Deep learning provided Agents with unprecedented perceptual capabilities (such as computer vision) and a strong foundation for pattern recognition. However, the true paradigm shift began when large language models injected Agents with a “brain” capable of general knowledge and complex reasoning. From then on, Agents were no longer merely “professional actors” following strict scripts; they evolved into “digital partners” capable of understanding vague human intentions, autonomously planning task steps, and utilizing various tools to execute them.
Chain of Thought, Tool Use, ReAct frameworks… these new technologies made the actions of Agents coherent, interpretable, and powerful. However, a deeply ironic challenge also emerged: the large language models that served as the “brains” themselves had a fatal “illusion” problem—they could generate seemingly reasonable but actually fabricated content with high confidence.
Thus, history formed a profound cycle at this moment. Early AI could not see the world due to extreme knowledge scarcity, falling into the illusion of “ignorance”; now, AI Agents face the illusion of “false knowledge” due to the “overgeneralization and fabrication of model knowledge.” The latter is even more dangerous because it hides behind fluent and confident language, making it difficult to detect.
However, when we look back at this technological evolution path from a humanistic perspective, a profound paradox slowly emerges: illusion has always played an ambiguous yet crucial role in the long process of human civilization. It is more elusive than dreams, more absurd than ideals, yet repeatedly becomes a secret fulcrum that propels reality. From Columbus’s geographical obsession with “there must be a continent in the West” to the Wright brothers’ physical fantasy that “humans can also fly,” these once regarded as delusional “illusions” have, with their powerful belief tension, pushed humanity across the frontiers of cognition toward realities that were originally unattainable. Human illusions, therefore, are no longer mere errors but a cognitive leap rooted in intuition, inspiration, and transcendental belief—they may lead to detours but also nurture breakthroughs, igniting the flame of exploration amid uncertainty.
The pursuit of “eliminating illusions” by AI Agents is essentially a quest for an absolute, verifiable rational reality. This is the pinnacle of instrumental rationality, the cornerstone upon which AI, as a powerful tool, can be trusted and entrusted. We demand it to be absolutely honest, never fabricating.
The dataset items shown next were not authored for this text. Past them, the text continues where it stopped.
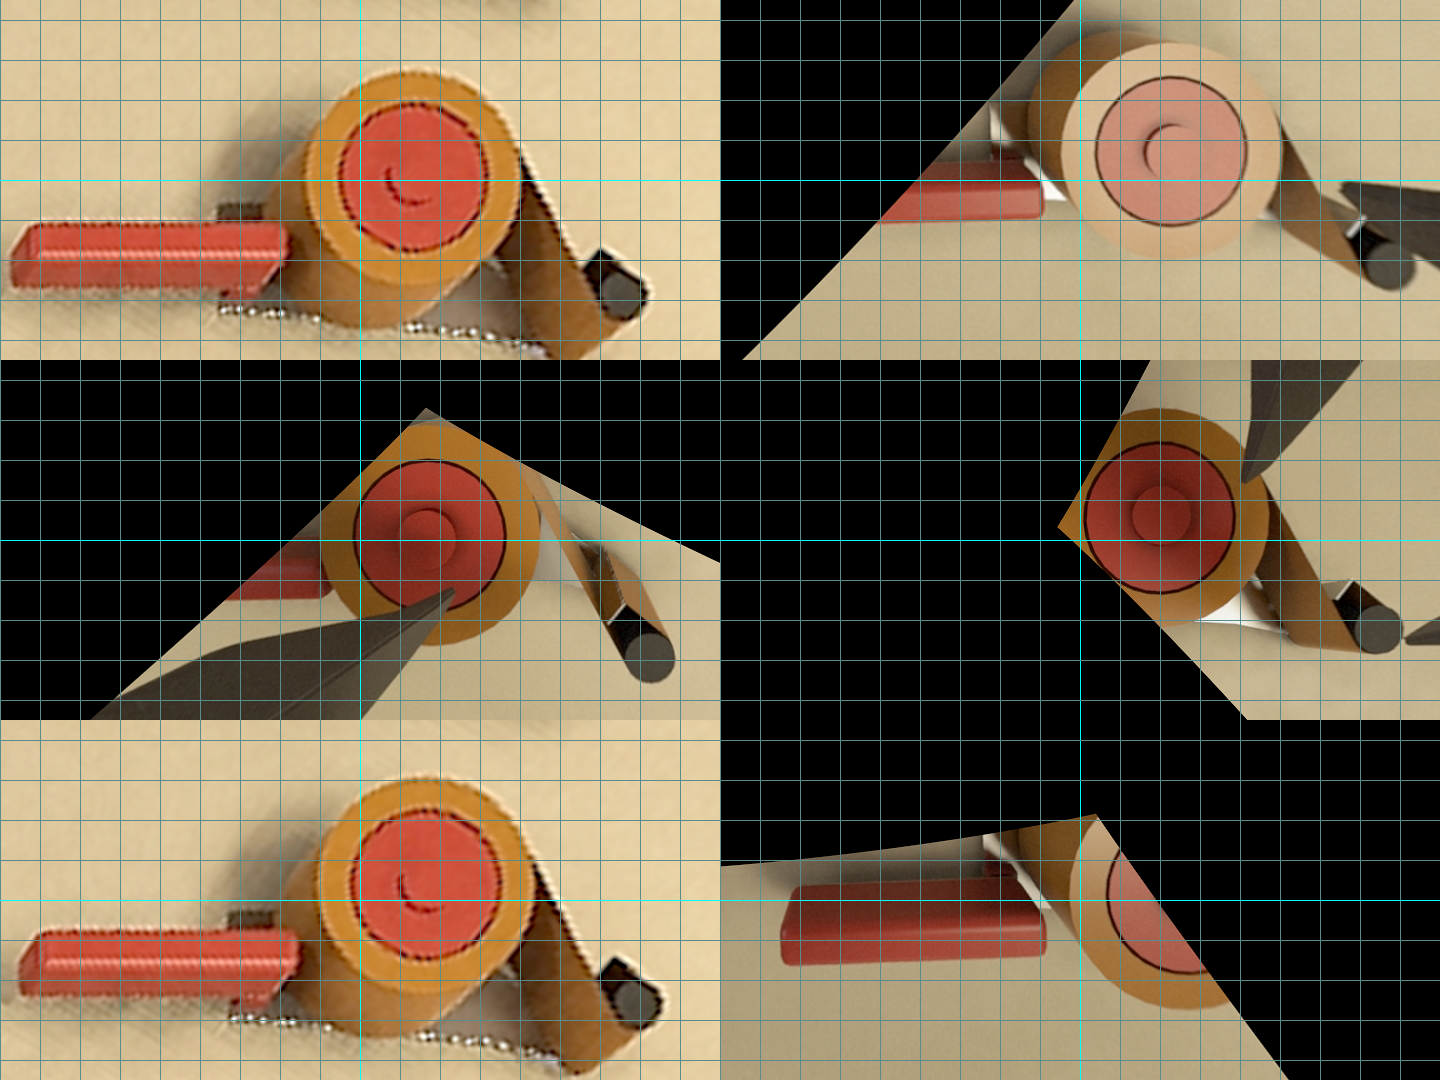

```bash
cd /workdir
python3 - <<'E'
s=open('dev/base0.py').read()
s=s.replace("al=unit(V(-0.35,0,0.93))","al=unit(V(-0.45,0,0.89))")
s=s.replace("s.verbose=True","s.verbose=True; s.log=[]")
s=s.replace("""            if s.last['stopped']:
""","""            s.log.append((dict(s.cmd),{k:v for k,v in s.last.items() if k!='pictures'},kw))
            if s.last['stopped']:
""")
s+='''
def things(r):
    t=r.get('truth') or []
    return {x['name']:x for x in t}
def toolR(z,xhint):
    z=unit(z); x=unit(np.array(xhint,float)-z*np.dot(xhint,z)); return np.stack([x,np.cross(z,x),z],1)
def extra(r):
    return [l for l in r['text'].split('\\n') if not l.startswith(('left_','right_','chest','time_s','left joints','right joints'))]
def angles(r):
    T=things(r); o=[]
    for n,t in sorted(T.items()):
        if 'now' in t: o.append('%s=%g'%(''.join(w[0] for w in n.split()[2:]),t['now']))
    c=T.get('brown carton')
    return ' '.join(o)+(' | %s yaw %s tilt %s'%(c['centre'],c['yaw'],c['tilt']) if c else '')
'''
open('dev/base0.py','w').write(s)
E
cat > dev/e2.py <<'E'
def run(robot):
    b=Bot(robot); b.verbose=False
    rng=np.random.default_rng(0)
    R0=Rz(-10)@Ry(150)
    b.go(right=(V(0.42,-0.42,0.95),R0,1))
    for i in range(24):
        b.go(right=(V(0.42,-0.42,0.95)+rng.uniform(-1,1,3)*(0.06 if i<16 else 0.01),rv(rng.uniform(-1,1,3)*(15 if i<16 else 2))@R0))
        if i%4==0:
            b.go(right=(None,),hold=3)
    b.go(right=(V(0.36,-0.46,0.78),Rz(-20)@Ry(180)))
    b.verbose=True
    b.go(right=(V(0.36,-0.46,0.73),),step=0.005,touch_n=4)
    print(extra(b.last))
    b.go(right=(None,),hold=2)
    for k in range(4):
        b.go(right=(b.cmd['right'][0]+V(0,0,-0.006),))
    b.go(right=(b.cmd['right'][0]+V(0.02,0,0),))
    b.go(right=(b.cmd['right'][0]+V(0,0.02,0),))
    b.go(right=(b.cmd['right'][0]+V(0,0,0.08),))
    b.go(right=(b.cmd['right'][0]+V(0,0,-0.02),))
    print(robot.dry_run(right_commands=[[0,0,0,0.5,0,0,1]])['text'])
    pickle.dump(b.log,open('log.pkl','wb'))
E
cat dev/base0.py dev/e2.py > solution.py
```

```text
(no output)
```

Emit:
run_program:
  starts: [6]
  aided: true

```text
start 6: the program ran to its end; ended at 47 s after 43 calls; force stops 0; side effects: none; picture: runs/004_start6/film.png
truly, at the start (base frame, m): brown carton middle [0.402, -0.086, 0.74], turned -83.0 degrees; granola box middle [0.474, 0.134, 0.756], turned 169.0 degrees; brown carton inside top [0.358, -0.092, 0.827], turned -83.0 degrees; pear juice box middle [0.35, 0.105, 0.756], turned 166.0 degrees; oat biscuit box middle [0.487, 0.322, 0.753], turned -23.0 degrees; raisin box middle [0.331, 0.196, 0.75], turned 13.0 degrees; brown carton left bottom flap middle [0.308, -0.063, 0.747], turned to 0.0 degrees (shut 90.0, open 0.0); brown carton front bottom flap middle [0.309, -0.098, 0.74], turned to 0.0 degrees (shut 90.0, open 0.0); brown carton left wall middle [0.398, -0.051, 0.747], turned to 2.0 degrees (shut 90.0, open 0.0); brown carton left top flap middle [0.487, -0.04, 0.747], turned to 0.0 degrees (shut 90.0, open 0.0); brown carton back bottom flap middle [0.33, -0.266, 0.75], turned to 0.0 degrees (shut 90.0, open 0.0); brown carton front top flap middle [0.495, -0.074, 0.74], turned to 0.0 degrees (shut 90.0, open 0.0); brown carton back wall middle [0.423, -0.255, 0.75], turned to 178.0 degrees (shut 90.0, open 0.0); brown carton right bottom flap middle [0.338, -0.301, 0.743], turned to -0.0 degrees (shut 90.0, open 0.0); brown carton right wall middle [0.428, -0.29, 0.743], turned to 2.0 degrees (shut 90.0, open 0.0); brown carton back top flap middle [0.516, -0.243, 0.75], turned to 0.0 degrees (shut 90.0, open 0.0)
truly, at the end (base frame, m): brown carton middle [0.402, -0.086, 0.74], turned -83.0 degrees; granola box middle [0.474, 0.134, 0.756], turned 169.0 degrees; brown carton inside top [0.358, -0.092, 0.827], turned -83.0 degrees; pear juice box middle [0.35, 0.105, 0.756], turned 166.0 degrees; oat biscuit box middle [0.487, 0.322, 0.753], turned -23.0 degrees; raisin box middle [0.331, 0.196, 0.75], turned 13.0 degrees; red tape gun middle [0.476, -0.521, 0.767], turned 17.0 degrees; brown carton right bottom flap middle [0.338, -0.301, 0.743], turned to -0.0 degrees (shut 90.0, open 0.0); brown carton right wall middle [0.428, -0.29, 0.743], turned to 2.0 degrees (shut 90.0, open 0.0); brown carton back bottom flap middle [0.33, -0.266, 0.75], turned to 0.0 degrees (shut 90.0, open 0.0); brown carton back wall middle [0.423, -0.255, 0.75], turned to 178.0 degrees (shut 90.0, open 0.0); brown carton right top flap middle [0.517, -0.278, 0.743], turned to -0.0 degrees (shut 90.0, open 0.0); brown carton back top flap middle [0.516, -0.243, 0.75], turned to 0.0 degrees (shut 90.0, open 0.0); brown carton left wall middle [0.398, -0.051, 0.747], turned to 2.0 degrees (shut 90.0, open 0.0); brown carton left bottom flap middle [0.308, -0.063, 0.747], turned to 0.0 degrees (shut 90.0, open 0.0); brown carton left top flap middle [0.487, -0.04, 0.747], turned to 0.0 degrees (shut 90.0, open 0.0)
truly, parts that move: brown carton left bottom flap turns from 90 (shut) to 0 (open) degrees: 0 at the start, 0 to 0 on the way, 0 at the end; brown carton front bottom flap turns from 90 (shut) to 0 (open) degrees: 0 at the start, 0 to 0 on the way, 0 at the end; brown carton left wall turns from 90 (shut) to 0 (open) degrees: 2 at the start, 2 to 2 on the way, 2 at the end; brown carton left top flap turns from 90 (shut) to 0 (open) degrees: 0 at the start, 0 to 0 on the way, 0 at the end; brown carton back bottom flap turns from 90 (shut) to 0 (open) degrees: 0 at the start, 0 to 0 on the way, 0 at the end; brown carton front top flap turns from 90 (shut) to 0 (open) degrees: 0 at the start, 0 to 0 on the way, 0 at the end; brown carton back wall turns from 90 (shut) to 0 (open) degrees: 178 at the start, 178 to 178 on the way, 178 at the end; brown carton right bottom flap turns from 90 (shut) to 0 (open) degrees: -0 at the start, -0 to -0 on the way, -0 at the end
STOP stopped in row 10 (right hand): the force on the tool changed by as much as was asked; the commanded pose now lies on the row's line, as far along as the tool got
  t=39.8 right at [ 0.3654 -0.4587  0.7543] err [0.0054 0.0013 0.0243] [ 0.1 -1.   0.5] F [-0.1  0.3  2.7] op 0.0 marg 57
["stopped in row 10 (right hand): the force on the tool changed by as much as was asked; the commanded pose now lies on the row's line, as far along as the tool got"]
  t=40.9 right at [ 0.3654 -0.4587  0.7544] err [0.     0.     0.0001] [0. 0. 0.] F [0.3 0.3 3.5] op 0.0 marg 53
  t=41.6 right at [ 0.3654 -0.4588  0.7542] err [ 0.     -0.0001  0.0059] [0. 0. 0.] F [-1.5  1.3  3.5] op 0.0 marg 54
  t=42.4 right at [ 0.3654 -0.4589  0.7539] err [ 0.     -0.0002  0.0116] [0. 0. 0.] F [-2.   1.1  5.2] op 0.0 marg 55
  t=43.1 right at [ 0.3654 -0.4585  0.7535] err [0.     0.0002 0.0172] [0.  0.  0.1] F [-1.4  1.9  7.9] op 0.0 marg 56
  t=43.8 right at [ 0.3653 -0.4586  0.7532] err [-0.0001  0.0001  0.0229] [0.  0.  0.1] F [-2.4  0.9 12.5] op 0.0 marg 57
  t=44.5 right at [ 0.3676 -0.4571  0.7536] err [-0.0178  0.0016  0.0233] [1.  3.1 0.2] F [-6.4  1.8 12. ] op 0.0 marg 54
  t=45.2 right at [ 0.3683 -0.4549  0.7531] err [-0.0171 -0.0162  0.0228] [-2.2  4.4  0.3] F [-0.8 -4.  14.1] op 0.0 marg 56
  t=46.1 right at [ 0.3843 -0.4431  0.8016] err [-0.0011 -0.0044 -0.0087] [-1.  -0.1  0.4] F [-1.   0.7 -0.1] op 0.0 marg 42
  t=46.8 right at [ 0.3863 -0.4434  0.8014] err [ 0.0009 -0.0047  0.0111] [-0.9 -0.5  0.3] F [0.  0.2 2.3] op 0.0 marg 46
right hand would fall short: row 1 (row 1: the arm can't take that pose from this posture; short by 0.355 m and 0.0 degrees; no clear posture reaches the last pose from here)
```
Thus, we are striving to endow AI with a uniquely human ability—to uphold and pursue truth in a world full of illusions. This process is not only a taming of technology but also resembles a philosophical practice. The evolution of AI Agents, therefore, becomes a dual narrative of struggle: on one hand, it must strive to dispel the fog of its own cognition, becoming a reliable tool that never lies; on the other hand, it may ultimately need to learn to understand and respect the beneficial “illusions” (which we call dreams, ideals, and beliefs) in the hearts of its creators—humans—because they are the source of creativity.
When the last layer of technological “illusion” is dispelled, AI Agents will become our most acute extensions in exploring the real world. And what they reflect is still the eternal journey of humanity, oscillating between “illusion” and “reality,” and continuously ascending through it. The path that began at Dartmouth has its endpoint not only in technological maturity but also in the clarity of the essence of intelligence.